Как в Тильзите Ростов не позволил себе усомниться в том, хорошо ли то, что признано всеми хорошим, точно так же и теперь, после короткой, но искренней борьбы между попыткой устроить свою жизнь по своему разуму и смиренным подчинением обстоятельствам, он выбрал последнее и предоставил себя той власти, которая его (он чувствовал) непреодолимо влекла куда то. Он знал, что, обещав Соне, высказать свои чувства княжне Марье было бы то, что он называл подлость. И он знал, что подлости никогда не сделает. Но он знал тоже (и не то, что знал, а в глубине души чувствовал), что, отдаваясь теперь во власть обстоятельств и людей, руководивших им, он не только не делает ничего дурного, но делает что то очень, очень важное, такое важное, чего он еще никогда не делал в жизни.
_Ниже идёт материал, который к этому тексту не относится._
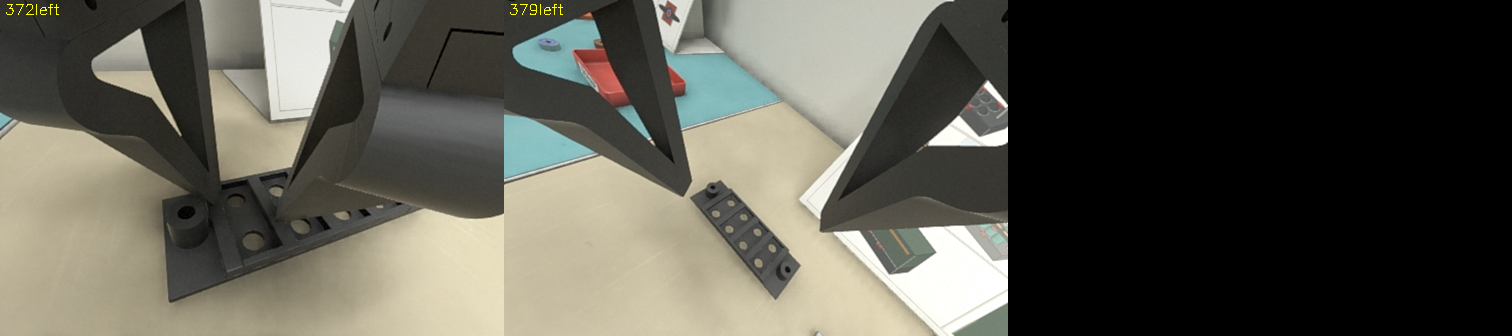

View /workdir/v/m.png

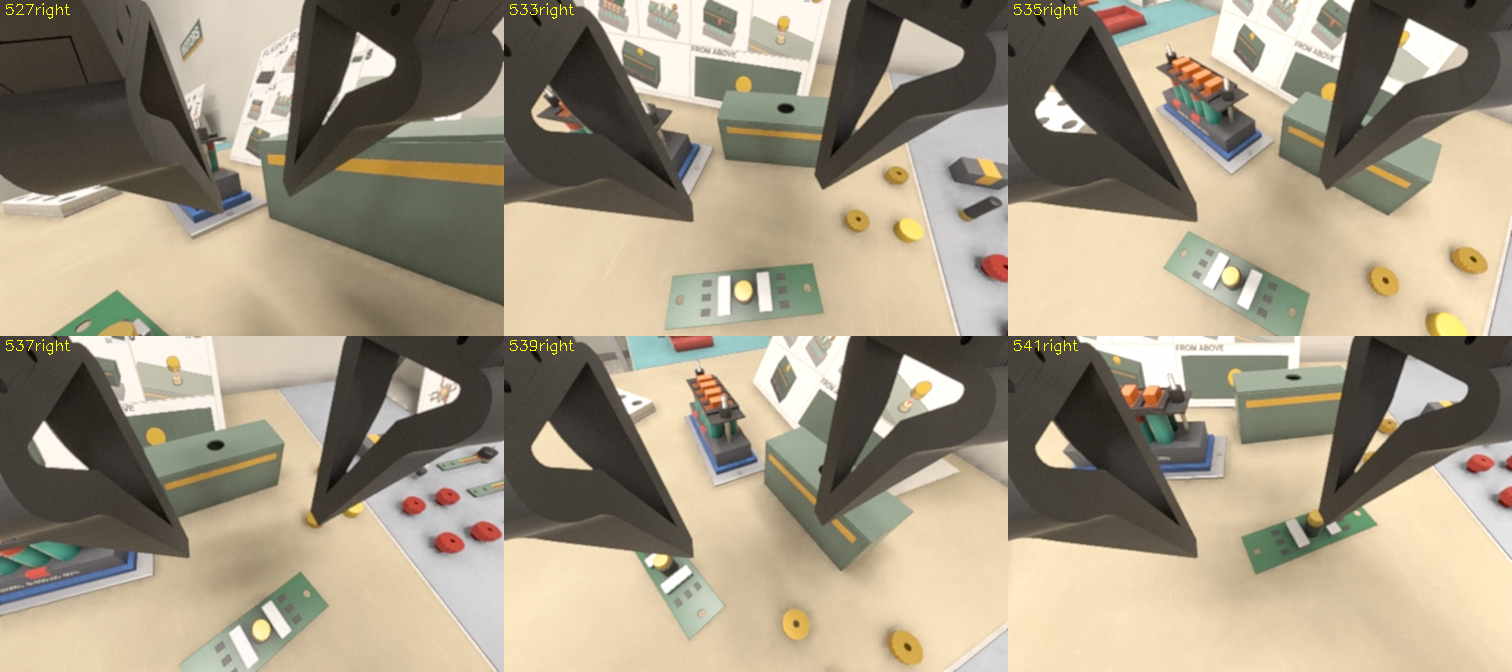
После его свиданья с княжной Марьей, хотя образ жизни его наружно оставался тот же, но все прежние удовольствия потеряли для него свою прелесть, и он часто думал о княжне Марье; но он никогда не думал о ней так, как он без исключения думал о всех барышнях, встречавшихся ему в свете, не так, как он долго и когда то с восторгом думал о Соне. О всех барышнях, как и почти всякий честный молодой человек, он думал как о будущей жене, примеривал в своем воображении к ним все условия супружеской жизни: белый капот, жена за самоваром, женина карета, ребятишки, maman и papa, их отношения с ней и т. д., и т. д., и эти представления будущего доставляли ему удовольствие; но когда он думал о княжне Марье, на которой его сватали, он никогда не мог ничего представить себе из будущей супружеской жизни. Ежели он и пытался, то все выходило нескладно и фальшиво. Ему только становилось жутко.